The lectures start with an overview of parallel computer architectures and parallel programming models and paradigms. An important part of the discussion are mechanisms for synchronization and data exchange. Next, performance analysis of parallel programs is covered.
The course proceeds with a discussion of tools and techniques for developing parallel programs in shared address spaces. This section covers popular programming environments such as pthreads and OpenMP.
Next the course discusses the development of parallel programs for distributed address space. The focus in this part is on the Message Passing Interface (MPI). Finally, we discuss programming approaches for executing applications on accelerators such as GPUs. This part introduces the CUDA (Compute Unified Device Architecture) programming environment.

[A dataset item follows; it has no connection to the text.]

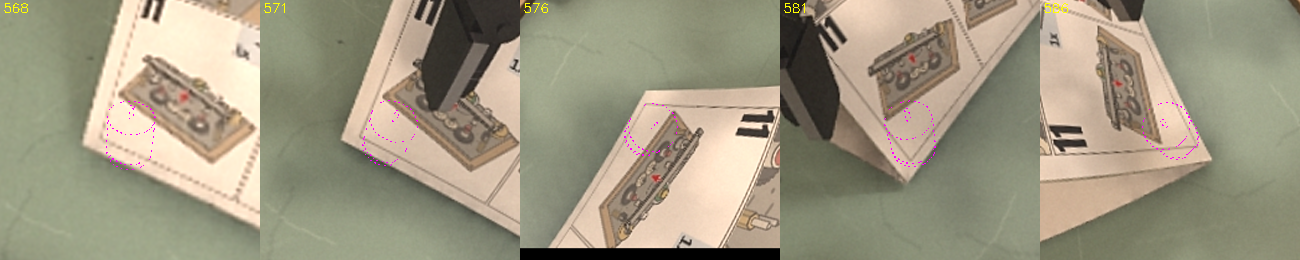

The lectures are complemented with a set of laboratory sessions in which participants explore the topics introduced in the lectures. During the lab sessions, participants parallelize sample programs over a variety of parallel architectures, and use performance analysis tools to detect and remove bottlenecks in the parallel implementations of the programs.
Prerequisites and selection
Entry requirements
To be eligible for the course, students should have successfully completed courses corresponding to 105 credits within the subject of Computer Science, Mathematics, Software Engineering, or equivalent.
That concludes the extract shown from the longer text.